I've no internal knowledge of the database design but it seems to me that the databases are designed incorrectly.

It's not wrong to have a central database that is accessed by the organisation. However, the database files should be kept in different disk arrays. Translated. If your organisation's central database has 5 different systems connected to it, the database files should be stored in 5 different disk arrays. This is to prevent the failure of one array to down the whole organisation's systems.

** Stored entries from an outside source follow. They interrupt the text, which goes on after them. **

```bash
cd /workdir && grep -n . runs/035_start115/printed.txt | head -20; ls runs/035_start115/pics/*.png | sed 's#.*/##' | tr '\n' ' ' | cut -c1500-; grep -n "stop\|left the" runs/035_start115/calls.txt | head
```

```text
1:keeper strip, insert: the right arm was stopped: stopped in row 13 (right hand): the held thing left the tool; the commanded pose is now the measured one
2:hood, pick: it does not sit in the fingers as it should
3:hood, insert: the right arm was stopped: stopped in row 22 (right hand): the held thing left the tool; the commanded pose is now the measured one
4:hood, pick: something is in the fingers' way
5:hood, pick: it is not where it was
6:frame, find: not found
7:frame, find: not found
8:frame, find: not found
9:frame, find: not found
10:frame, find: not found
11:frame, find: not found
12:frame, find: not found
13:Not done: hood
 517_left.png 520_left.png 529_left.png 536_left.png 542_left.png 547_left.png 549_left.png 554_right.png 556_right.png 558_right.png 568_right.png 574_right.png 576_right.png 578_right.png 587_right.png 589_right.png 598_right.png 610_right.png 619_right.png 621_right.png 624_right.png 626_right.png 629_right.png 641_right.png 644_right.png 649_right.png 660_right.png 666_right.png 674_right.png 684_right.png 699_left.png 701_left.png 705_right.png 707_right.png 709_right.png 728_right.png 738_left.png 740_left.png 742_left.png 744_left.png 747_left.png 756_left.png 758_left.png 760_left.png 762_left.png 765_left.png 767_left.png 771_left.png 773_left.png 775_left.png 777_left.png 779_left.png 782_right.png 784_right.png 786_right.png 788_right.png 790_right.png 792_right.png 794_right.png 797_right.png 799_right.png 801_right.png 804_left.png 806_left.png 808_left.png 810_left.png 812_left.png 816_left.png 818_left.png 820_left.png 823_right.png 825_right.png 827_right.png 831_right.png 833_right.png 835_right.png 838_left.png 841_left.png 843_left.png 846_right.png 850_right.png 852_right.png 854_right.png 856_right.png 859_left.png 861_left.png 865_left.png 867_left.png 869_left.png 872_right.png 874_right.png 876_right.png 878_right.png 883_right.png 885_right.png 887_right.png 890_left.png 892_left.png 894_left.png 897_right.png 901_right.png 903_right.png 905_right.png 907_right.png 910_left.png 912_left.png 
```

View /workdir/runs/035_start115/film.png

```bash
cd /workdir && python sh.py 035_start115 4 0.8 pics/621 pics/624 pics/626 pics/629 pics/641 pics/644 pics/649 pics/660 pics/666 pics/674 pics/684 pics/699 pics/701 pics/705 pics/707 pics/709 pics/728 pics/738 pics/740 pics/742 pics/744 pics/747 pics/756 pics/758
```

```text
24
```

Using the above example, a single memory card failure would have only down 1 system. Therefore, I'm surprised that it managed to disrupt all the systems. To me, that seems to be a database design failure. Either all the different tables were created in 1 database file or that the different database files were stored into 1 disk array. The failure of that disk array resulted in a big nightmare.

SAN storage do promise much in terms of redundancy,availability, resiliency and maintainability but as a technology person, I will not rely totally on it. A system must be built to cater for this kind of disaster recovery and they should not overly rely on the storage tier for the disaster recovery. For example, up to now I'm a little hesitant on the Virtual Tape Library (VTL) technology for the simple fact that it uses hard disks. There is a certain lifespan attached to each hard disk in terms of the number of times it can be written. How can I be assured that the hard disk will work when required? How can I be assured that when the backup is being done on the VTL, the source/target is not corrupted in the first place, causing my backup to be rendered useless. Of course tape will also fail in some point in time but that's like 15 to 20 years. By that time, I should have no need of that data.

Maybe it's my job to be skeptical but knowing technology, I know of too many instances where things will fail. The application design itself should cater for disaster recovery and contrary to opinion, the installation of the application server and database are important.